眉間をひそめた大佐が、意を決して耳元で囁いた。
「部下を使ってドイツの情勢を探らせている。ヴァイマル首相が急死された」
「えっ」
「しっ、静かに。まだ公にされていない極秘事項だ。もっとも、いつまでも隠し通せるものでもないが」
「まさか、ドイツで内乱が」
「考えたくはないが、可能性の一つとして排除できない」
ようやく戦争が終わったというのに……
「ソーマ。君はドイツの国政を知っているかい」
「確か、共和制かと」
「そう。国民の代表が元首となって政治を行う共和制だ。けれど……」
ふと大佐の顔が曇った。
「ドイツにはまだ君主が存在する」
「それは……」
どういう事だろう。
ニホンは議会制民主主義の立憲君主制だから首相とは別に、君主……天皇が存在する。
しかし、ドイツは……
「先の革命……帝政ドイツを解体して、現在の共和制ドイツが誕生した。しかし、歴代首相……いや、国民は皇帝の存続を許したんだ。
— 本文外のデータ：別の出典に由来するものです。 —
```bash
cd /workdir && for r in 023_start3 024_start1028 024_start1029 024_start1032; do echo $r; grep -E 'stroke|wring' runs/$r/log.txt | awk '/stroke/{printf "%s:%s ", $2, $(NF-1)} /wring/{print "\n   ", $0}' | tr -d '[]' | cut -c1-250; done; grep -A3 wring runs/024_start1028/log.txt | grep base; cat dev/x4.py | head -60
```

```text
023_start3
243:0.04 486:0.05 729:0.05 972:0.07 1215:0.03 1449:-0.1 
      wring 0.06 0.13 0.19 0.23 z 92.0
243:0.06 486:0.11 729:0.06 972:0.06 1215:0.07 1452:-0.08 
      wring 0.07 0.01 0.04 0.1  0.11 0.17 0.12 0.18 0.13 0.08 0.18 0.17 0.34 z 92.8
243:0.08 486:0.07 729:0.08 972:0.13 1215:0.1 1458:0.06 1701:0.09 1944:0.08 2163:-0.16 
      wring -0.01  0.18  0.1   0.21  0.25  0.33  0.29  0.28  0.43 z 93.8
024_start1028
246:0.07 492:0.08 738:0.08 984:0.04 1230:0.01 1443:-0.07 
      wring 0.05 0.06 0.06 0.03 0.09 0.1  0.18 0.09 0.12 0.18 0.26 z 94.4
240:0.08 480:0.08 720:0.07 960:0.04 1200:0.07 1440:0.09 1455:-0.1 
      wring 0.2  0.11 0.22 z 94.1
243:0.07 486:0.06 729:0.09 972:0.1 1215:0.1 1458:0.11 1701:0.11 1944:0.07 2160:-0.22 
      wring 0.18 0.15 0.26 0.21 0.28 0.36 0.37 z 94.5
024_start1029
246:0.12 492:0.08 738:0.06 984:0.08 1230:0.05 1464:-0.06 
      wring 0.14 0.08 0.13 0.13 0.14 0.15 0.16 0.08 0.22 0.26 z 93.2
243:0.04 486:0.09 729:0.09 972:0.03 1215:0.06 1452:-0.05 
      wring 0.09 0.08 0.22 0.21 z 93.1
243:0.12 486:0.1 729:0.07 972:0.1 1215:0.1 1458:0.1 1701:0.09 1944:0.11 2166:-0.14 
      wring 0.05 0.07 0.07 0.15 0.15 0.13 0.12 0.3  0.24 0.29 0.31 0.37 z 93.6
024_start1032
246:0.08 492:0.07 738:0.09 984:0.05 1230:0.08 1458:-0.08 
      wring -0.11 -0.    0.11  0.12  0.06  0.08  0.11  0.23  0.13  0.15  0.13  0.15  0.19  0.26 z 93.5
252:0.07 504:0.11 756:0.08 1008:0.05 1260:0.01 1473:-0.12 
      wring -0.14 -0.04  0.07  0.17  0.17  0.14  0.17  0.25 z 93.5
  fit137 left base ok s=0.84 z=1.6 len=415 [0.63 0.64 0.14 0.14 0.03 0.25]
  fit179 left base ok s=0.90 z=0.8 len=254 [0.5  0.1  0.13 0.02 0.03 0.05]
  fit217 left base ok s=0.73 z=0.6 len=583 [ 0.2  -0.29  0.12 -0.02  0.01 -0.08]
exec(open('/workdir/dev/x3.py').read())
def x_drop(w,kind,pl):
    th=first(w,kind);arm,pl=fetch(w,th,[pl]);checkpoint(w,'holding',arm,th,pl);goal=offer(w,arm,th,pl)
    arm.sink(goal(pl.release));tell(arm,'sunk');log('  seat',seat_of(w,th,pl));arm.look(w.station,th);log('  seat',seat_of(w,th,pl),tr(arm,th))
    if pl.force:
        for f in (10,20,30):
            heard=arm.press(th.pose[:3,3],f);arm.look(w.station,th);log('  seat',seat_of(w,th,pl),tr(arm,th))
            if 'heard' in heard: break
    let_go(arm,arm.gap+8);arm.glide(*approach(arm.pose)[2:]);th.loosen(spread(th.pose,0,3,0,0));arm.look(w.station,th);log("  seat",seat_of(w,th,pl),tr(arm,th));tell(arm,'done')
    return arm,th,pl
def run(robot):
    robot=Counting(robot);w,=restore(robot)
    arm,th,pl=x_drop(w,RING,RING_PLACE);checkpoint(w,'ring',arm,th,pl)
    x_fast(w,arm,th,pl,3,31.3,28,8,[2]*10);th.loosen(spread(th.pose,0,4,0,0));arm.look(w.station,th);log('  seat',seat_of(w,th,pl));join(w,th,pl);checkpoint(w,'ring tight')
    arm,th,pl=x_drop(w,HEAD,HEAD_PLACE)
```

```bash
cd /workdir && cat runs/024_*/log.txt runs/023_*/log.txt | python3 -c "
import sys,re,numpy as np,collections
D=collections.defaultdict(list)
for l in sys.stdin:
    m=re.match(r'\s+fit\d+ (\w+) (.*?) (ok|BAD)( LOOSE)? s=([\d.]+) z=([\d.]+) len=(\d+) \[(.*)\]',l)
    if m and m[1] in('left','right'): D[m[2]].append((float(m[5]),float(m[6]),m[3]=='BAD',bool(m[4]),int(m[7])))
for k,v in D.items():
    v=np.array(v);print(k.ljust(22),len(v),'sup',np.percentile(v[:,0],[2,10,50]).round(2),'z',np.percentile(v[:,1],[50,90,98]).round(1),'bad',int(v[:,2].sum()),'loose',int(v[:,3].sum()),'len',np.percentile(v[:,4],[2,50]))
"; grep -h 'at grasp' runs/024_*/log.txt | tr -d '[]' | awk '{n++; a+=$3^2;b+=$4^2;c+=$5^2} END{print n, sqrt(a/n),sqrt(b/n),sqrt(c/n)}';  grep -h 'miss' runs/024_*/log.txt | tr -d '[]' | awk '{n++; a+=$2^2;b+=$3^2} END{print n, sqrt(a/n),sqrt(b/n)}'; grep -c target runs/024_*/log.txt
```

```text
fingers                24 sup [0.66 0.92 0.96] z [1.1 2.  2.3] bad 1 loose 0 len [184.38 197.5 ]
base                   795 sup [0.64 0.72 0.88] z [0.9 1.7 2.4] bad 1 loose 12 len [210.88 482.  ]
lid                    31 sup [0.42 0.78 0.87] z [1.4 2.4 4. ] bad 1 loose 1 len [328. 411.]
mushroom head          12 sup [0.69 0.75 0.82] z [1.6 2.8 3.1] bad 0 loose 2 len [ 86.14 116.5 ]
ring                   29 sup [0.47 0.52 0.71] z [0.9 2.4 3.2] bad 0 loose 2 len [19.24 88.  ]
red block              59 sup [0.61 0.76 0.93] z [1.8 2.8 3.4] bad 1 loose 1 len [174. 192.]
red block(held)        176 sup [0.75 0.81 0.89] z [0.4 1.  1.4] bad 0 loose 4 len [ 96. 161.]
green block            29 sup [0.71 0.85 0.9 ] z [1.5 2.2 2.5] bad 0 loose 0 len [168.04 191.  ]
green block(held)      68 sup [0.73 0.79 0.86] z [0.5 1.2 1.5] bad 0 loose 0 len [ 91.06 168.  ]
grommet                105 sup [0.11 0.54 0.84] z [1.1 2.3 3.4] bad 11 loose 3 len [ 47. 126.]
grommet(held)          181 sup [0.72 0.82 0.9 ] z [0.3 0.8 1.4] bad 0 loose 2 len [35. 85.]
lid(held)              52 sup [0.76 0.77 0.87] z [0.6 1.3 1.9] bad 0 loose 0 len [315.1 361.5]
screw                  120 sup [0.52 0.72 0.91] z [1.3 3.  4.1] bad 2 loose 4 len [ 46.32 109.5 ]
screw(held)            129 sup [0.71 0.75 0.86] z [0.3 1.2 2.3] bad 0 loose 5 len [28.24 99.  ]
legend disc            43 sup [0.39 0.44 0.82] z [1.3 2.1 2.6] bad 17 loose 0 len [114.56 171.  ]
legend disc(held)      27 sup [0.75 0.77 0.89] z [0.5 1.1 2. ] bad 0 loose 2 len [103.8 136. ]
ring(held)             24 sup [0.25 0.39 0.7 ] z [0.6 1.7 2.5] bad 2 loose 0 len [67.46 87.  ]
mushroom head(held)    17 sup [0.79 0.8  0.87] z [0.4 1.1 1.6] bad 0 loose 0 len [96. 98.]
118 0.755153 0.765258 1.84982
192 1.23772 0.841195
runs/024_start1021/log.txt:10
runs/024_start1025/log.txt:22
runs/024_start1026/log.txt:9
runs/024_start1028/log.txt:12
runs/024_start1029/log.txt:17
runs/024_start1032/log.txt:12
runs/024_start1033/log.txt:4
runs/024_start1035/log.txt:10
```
革命に協力した貴族が、特権を手放したくなかったんだよ。……いや、違うね。特権・権益の存続を条件に、貴族が革命に協力した。
だから共和制の国に、未だに貴族というものが存在する。実に愚かな事だよ。かく言う私も伯爵家なのだから、皮肉なものだ」
大佐……
「話を戻そうか。ドイツには皇帝が存在する。政治的権力は一切持たない。しかし……」
「ドイツが内乱状態だとしたら、皇帝が原因かも」
再び権威を取り戻そうと。
「まさか首相は、皇帝にッ」
「しっ、そこから先は言ってはいけないよ。確証のない憶測は、不要の争いを招く。首相には持病があったからね。何とも言えない」
不意によぎった暗殺の二文字をグッと押し留めた。
「ソーマ、私はドイツに戻るよ」
「でも空港が」
「だから……君にお願いしたい。飛行機を何とか手配して貰えないだろうか。飛行機だけでいい。操縦は私がする」
「それは……」
政情不安定なドイツへの帰国は危険なのではないか。
「君にしか頼めない。お願いだ」
藍色の双眼が俺を見つめた。
ハッとして視線を逸らすけれど、逃れられない。大佐の真摯で思い詰めた気持ちから。
俺には、この人を……
「分かりました」
止める事はできないんだ。
「ありがとう……ごめん」
抱きしめられた腕の中で震える。
ビクンッと揺れた体を安心させようと、大佐がぎゅっと強く、胸の中に抱いた。
鼓動が速くなるのは、きっと不安……
大佐の母国は最早、安全とは言えない。なのに俺は大佐を送り出そうとしている。
「情勢が安定したらすぐに君を呼ぶよ。その時は君も……」
「ダメです。それじゃ」
「えっ」
ハッとして、大佐の目が見開いた。